Il y a vingt ans, le 7 avril 2002, lors du premier Grand Prix du championnat du monde saisonnier sur le circuit japonais de Suzuka, la nouvelle classe reine du championnat du monde MotoGP faisait son entrée, remplaçant la classe 500 présente depuis 1949. C’est l’année de révolutions avec la  » suppression des monnaies nationales dont la lire (durée 141 ans) et l’introduction de l’euro et dans le motocyclisme, précisément, avec la percée technique caractérisée par l’introduction des moteurs à quatre temps « mille », pour être précis 990 cm3.

le jugement de rossi

La nouveauté divise le milieu et ne convainc pas tous les pilotes, à commencer par Valentino Rossi, déjà dominateur du championnat du monde 2001 (11 victoires) avec la Honda 500 NSR 2 temps, qui fait pourtant un bis en 2002 avec la nouvelle Honda RC211V 5 cylindres 4 temps de la Maison de l’Aile d’Or. « RC » représente le préfixe sportif de Honda-Casa, « 211 » représente la première moto mondiale du 21ème siècle, « V » représente le moteur en V. Le son du nouveau 990 cc 4 temps oblige l’as de Tavullia à utiliser des bouchons d’oreilles pour la première fois : les nouveaux bolides comparés aux sifflants 2 temps « demi-litre » non seulement rugissent à faire tourner les oreilles des coureurs en vrille, exaltant les aficionados du chant « à l’ancienne » mais ils en ont plus puissance, plus d’accélération, plus de vitesse en coup droit. Lors du premier test à Barcelone, Rossi brûle tout le monde de huit dixièmes de seconde sur sa pole de l’année précédente, coupant en ligne droite 10 km/h à ses plus proches adversaires. Valentino remportera alors sept GP consécutifs et avouera : « J’étais convaincu que la 500 était plus rapide, je me trompais de manière flagrante ». C’était le début d’une nouvelle ère.

le motogp et les chiffres

La nouvelle Honda RC211V 5 est une voiture de course de 200 ch, pesant 145 kg et une vitesse de pointe de plus de 330 km/h. La dernière version du 4 cylindres 2 temps NSR 500 atteint 180 ch avec un poids de 135 kg et une vitesse maximale de 320 km/h. Le « Docteur » démontrera, comme les autres pilotes, qu’il affectionne de plus en plus les Grands Prix 4 temps en remportant 76 GP avec les motos équipées des nouveaux moteurs (plus d’une course sur quatre disputées) devant Marc Marquez (59 triomphes sur 142 GP) mais avec un ratio record d’une victoire pour deux courses, avec Jorge Lorenzo à la troisième place avec 47 GP remportés.
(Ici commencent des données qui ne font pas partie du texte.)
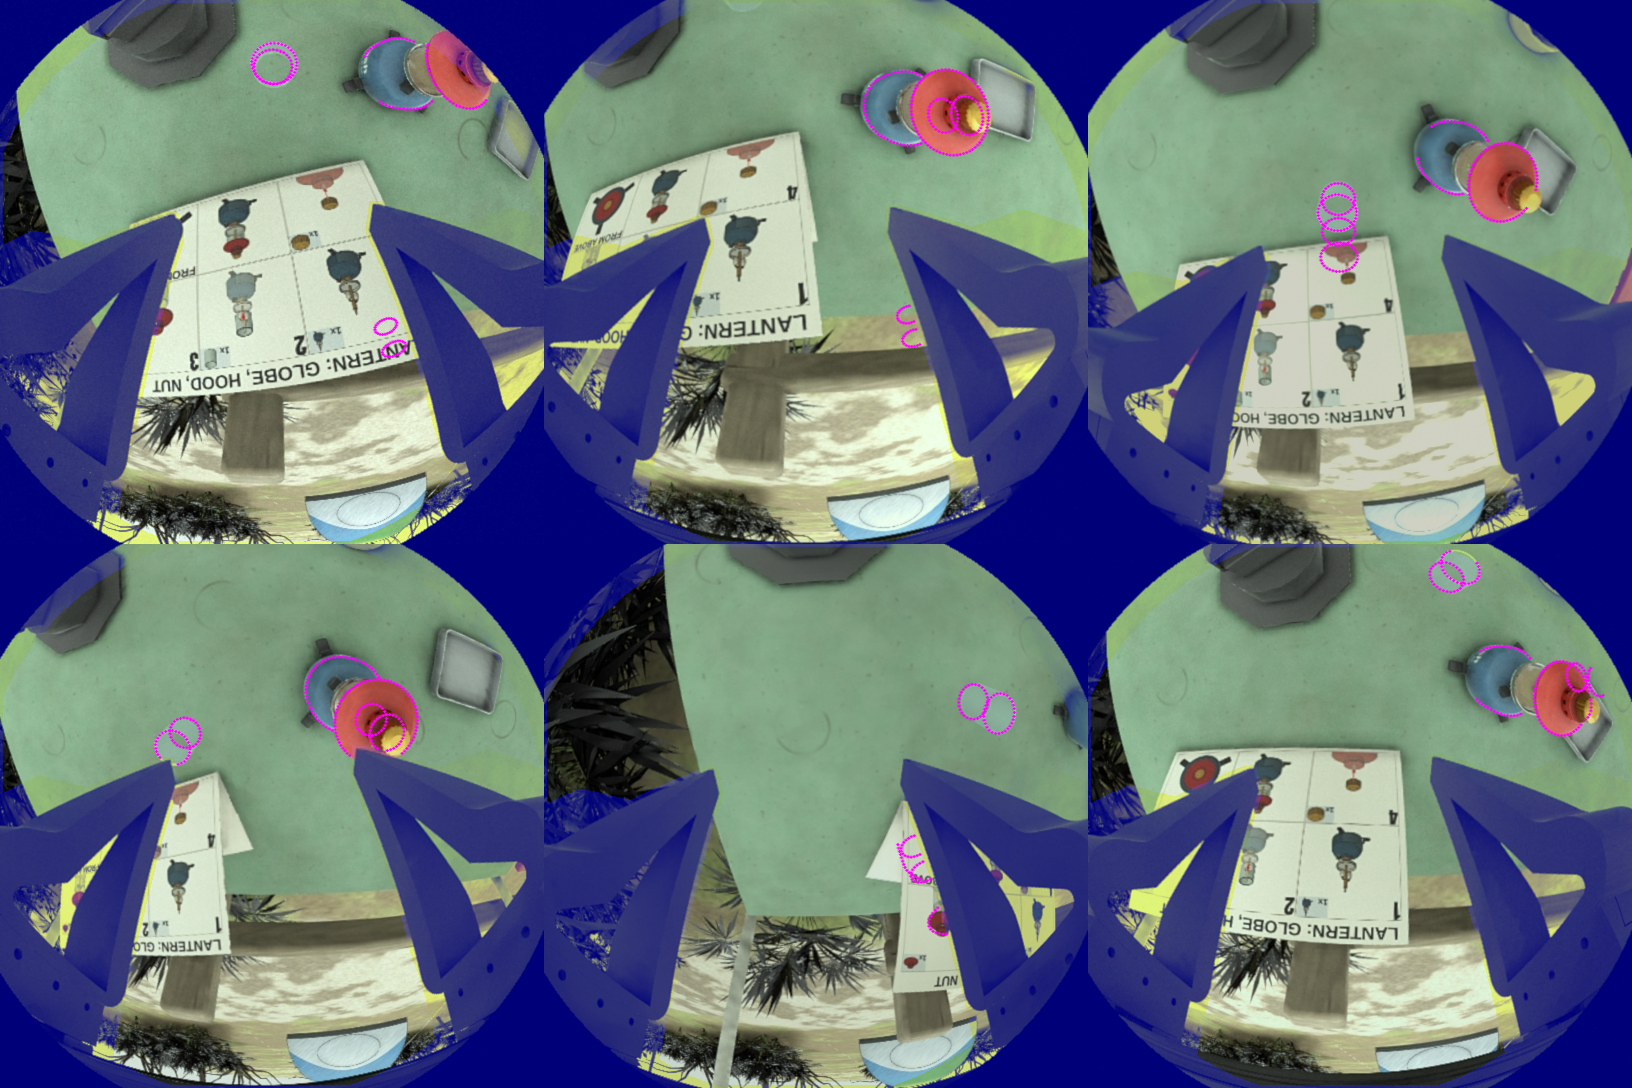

Avec les motos de l’ère MotoGP, Honda est en tête du classement avec plus de titres et plus de courses gagnées (155) : en 20 ans elle a remporté en moyenne près de 8 courses par saison, restant bouche bée seulement en 2020 , avec Marquez absent depuis la deuxième course. Yamaha suit avec 122 triomphes et, plus loin, Ducati avec 58 victoires. Sur 20 titres pilotes, 17 sont allés au poker des as Rossi, Marquez, Lorenzo, Stoner. A ceux-ci s’ajoutent trois autres, champions du monde au moins une fois : Hayden, Mir, Quartararo. Depuis 2002, trente ont été vainqueurs d’au moins une manche du championnat du monde. Le record absolu de victoires saisonnières appartient à Marc Marquez qui en 2014, lors de sa deuxième saison en MotoGP, a remporté 13 courses dont 10 consécutives. Le deuxième est Rossi, avec 11 victoires, le troisième est Stoner avec 10 victoires.

duels motogp

Les championnats les plus disputés ont été celui de 2013, si l’on considère l’écart final entre les deux premiers classés (Marquez devant Lorenzo de seulement 4 points : 334 contre 330), et celui de 2016 si l’on considère le nombre de coureurs en mesure gagner au moins une course (Lorenzo, Marquez, Rossi, Miller, Iannone, Crutchlow, Vinales, Pedrosa, Dovizioso). Au contraire, 2012 a été l’année avec le moins de vainqueurs : seuls Lorenzo, Stoner, Pedrosa sur la plus haute marche du podium. Il est évident de dire que, surtout dans la catégorie la plus élevée, le Championnat du Monde, de ses origines à aujourd’hui, a totalement changé à tous égards.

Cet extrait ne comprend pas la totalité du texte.